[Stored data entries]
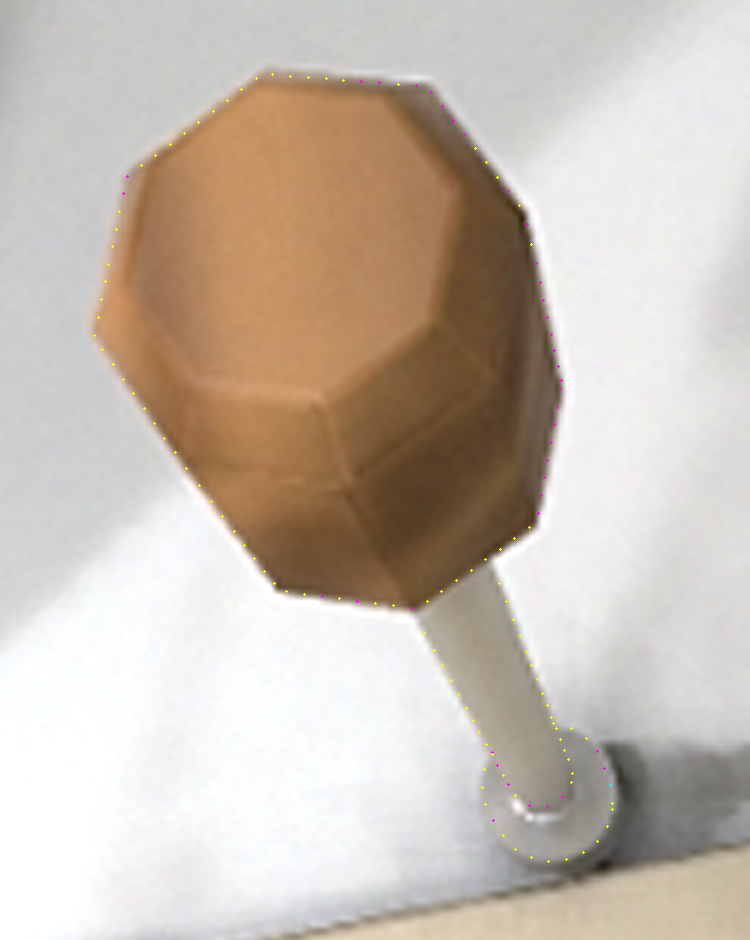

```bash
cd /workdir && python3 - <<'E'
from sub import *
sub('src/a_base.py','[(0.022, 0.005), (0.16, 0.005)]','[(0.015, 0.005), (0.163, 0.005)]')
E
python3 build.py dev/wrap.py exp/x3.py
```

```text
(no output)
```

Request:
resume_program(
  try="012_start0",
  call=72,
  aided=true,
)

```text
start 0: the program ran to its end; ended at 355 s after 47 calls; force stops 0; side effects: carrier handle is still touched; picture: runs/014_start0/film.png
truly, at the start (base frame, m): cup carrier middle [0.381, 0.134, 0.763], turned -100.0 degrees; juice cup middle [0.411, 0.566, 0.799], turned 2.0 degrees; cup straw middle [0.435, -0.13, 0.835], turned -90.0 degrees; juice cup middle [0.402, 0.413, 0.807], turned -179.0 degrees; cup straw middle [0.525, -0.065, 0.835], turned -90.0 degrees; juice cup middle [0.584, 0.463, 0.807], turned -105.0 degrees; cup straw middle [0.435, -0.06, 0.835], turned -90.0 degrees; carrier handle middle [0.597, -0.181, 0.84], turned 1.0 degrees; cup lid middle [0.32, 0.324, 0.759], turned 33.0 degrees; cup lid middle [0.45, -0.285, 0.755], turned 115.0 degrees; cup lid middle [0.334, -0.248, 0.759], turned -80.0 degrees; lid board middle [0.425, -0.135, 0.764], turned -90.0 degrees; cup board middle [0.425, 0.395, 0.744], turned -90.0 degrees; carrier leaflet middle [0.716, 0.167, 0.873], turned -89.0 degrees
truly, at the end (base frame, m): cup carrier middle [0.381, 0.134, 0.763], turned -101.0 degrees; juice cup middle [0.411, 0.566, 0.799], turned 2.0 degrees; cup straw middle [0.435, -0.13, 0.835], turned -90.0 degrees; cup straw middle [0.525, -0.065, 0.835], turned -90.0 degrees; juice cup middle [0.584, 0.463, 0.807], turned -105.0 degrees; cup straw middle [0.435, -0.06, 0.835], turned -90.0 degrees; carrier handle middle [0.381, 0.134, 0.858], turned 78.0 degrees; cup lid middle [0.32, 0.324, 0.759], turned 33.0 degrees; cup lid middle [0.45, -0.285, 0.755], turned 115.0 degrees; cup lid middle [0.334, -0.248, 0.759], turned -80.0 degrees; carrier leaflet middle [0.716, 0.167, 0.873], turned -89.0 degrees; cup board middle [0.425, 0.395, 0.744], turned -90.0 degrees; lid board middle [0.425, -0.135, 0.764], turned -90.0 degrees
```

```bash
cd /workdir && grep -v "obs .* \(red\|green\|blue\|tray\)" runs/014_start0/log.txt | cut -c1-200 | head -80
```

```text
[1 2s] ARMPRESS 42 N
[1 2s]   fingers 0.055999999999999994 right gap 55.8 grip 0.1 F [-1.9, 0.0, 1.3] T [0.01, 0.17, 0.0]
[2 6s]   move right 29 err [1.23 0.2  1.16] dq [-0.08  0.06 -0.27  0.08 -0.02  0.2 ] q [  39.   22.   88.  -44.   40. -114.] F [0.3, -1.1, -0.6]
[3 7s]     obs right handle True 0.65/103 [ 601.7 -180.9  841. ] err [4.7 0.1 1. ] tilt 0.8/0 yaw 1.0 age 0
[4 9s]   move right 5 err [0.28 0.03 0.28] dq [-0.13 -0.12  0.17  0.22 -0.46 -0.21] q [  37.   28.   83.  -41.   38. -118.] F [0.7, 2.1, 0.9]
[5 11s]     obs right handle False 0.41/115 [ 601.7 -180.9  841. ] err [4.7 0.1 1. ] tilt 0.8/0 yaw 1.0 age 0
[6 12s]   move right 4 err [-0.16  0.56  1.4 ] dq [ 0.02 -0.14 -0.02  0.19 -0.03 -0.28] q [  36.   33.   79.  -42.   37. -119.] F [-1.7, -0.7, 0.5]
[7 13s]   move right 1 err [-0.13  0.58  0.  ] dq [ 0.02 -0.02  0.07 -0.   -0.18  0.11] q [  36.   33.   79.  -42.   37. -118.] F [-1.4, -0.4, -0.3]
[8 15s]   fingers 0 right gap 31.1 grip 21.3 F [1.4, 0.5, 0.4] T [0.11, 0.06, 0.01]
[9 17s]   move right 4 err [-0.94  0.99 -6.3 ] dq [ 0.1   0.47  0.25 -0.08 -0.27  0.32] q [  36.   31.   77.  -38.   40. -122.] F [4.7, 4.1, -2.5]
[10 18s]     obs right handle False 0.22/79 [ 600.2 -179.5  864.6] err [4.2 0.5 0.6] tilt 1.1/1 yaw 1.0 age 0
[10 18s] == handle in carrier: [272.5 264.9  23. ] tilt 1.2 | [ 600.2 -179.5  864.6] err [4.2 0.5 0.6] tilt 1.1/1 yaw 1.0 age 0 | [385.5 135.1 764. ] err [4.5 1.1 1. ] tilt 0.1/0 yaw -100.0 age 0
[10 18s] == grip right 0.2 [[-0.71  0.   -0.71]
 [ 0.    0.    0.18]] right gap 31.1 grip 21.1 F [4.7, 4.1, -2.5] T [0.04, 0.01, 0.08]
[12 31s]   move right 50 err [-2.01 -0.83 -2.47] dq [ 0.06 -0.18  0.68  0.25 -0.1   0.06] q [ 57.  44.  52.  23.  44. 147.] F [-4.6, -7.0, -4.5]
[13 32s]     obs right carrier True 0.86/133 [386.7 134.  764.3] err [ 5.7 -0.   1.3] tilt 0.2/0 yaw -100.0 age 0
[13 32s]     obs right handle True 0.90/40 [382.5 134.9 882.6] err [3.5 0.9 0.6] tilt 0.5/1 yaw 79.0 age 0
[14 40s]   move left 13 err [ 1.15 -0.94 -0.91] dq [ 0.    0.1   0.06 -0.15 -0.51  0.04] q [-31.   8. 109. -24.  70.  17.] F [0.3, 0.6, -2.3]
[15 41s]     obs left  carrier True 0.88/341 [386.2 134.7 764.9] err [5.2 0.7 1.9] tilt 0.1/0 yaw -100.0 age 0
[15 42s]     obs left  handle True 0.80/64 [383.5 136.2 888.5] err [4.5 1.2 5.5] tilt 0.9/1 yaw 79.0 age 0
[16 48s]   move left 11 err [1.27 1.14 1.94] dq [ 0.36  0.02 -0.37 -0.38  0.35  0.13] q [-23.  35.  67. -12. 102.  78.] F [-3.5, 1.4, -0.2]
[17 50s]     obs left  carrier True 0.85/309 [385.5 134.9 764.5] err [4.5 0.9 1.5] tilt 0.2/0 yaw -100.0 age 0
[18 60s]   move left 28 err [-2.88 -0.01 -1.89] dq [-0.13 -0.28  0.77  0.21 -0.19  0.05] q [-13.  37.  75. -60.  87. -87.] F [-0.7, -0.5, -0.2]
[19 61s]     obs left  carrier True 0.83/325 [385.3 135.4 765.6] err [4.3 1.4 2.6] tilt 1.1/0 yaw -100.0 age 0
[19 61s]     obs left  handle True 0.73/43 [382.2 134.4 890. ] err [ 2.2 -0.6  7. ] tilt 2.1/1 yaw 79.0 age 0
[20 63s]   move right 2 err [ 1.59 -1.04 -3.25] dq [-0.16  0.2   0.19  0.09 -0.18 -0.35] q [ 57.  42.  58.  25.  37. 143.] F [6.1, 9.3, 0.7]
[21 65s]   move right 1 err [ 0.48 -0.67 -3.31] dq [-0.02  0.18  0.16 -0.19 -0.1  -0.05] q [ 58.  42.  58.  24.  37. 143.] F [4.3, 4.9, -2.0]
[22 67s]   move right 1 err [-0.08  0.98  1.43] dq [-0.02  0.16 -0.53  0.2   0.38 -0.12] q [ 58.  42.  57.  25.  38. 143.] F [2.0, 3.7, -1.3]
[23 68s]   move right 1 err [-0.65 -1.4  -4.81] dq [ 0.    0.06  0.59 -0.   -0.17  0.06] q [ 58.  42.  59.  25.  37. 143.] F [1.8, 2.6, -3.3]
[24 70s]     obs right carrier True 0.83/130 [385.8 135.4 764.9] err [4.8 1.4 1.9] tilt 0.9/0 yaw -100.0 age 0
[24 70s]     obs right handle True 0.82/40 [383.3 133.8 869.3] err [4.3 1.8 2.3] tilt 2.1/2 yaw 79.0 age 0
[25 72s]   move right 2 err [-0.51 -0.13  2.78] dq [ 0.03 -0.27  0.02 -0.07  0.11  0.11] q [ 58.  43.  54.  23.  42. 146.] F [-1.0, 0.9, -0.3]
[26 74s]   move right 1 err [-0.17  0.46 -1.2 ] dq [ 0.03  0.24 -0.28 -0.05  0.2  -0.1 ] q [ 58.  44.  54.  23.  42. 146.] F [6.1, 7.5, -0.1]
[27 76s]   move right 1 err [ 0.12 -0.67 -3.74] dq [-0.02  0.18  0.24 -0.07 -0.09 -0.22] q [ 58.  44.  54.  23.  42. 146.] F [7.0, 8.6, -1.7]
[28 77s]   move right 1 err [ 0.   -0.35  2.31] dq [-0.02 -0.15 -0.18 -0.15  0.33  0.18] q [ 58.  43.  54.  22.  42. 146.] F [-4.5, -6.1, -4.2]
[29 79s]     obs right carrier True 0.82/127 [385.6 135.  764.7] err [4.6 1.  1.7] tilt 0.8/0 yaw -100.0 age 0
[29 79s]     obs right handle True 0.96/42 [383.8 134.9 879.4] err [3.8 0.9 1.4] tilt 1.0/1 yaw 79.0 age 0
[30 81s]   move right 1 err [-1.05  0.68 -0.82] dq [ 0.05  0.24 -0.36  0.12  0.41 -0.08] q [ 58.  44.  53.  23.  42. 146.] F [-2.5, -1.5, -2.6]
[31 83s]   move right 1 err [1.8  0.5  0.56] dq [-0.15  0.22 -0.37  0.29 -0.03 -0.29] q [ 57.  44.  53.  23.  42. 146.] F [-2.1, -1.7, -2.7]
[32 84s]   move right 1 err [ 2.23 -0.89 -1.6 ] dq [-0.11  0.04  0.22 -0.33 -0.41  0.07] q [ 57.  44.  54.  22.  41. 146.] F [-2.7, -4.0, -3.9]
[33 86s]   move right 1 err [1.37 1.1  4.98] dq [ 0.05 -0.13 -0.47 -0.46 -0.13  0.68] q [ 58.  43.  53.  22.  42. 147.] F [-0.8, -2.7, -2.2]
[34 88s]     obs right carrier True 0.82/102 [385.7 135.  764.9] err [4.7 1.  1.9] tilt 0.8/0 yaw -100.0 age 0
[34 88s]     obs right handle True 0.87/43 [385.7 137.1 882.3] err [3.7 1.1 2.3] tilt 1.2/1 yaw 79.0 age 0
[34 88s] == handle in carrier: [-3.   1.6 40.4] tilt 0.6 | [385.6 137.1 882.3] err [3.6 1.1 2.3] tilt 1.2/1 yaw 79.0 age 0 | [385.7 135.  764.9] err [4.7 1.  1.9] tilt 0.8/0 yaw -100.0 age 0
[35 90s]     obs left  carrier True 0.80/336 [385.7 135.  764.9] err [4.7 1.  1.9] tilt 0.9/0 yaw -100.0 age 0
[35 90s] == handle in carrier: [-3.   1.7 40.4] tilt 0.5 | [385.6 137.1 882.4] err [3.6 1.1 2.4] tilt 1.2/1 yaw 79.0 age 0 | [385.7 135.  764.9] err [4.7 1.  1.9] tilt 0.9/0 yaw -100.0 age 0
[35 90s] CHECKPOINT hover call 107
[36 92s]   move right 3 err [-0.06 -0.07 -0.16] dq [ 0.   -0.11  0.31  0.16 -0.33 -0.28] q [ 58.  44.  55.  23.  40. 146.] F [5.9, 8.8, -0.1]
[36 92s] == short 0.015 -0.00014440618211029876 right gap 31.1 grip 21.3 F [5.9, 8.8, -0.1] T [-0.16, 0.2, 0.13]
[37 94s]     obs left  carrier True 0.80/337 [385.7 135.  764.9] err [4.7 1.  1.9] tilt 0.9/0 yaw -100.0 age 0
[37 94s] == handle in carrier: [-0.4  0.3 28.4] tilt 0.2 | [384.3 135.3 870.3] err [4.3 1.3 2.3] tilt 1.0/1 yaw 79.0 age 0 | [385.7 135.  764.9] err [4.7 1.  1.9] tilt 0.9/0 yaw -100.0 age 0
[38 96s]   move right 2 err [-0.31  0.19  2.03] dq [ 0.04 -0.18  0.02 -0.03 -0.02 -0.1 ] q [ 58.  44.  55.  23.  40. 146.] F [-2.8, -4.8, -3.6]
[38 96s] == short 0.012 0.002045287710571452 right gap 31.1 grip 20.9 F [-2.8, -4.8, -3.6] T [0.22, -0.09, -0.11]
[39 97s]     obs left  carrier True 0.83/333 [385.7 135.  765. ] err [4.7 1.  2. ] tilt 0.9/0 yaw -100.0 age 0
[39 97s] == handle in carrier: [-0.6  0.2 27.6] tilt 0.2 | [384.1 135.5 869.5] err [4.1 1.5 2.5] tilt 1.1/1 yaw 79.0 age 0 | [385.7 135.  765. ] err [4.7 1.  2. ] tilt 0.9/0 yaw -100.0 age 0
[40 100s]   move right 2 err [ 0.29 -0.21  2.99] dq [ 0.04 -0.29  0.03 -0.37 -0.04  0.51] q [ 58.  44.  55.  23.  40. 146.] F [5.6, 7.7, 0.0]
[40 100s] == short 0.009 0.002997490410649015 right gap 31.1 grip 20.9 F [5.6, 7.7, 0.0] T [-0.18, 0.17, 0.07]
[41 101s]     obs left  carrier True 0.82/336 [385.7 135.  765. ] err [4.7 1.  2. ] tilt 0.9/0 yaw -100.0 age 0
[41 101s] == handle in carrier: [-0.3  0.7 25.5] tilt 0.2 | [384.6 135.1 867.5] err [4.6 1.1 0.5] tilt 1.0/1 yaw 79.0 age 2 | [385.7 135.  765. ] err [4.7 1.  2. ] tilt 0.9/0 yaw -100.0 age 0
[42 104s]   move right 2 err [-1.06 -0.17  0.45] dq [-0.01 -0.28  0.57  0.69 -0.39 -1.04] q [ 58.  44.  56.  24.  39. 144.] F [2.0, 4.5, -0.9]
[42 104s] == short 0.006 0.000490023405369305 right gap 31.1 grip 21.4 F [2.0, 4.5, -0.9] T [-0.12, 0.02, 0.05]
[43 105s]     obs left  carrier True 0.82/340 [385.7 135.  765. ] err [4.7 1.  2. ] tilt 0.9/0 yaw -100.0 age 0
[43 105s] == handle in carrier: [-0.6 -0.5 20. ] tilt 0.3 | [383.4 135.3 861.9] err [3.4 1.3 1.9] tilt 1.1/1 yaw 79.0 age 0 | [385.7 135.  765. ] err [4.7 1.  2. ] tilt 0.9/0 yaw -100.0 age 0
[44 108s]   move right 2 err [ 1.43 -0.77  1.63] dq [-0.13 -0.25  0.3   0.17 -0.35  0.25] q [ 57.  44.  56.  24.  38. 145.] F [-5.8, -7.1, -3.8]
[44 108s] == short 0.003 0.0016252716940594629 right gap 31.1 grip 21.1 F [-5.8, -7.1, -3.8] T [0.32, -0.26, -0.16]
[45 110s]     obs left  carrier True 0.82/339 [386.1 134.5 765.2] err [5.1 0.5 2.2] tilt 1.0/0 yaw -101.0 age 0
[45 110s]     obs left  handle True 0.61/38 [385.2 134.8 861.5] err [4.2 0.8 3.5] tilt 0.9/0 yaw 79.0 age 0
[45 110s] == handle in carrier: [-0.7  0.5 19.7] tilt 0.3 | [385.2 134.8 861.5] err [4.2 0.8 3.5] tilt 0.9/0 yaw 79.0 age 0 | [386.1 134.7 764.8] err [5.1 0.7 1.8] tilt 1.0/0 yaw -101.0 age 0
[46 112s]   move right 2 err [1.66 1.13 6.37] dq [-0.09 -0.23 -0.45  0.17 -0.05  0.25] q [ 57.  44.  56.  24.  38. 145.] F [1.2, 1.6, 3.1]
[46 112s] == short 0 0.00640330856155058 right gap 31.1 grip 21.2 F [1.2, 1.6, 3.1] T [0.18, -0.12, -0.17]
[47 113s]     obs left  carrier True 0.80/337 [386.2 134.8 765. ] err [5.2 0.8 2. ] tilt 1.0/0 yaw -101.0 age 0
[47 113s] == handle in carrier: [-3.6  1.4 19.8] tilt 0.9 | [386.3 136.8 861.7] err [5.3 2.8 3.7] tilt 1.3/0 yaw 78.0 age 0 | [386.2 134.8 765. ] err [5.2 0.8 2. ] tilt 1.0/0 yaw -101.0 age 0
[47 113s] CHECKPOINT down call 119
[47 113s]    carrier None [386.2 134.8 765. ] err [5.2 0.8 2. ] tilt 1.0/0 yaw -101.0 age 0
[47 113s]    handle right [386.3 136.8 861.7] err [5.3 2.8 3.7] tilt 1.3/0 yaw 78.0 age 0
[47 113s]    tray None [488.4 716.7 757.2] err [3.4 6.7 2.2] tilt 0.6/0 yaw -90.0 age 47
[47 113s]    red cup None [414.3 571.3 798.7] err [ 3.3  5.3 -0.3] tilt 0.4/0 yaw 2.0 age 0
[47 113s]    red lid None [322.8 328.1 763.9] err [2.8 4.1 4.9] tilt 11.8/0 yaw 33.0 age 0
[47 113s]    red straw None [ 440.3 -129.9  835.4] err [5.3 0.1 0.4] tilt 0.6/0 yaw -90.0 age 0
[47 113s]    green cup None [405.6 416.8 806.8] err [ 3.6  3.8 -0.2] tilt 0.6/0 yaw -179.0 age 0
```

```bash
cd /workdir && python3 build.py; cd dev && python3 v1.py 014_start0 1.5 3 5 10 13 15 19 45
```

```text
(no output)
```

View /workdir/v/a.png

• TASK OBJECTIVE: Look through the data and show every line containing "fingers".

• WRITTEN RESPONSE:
[1 2s]   fingers 0.055999999999999994 right gap 55.8 grip 0.1 F [-1.9, 0.0, 1.3] T [0.01, 0.17, 0.0]
[8 15s]   fingers 0 right gap 31.1 grip 21.3 F [1.4, 0.5, 0.4] T [0.11, 0.06, 0.01]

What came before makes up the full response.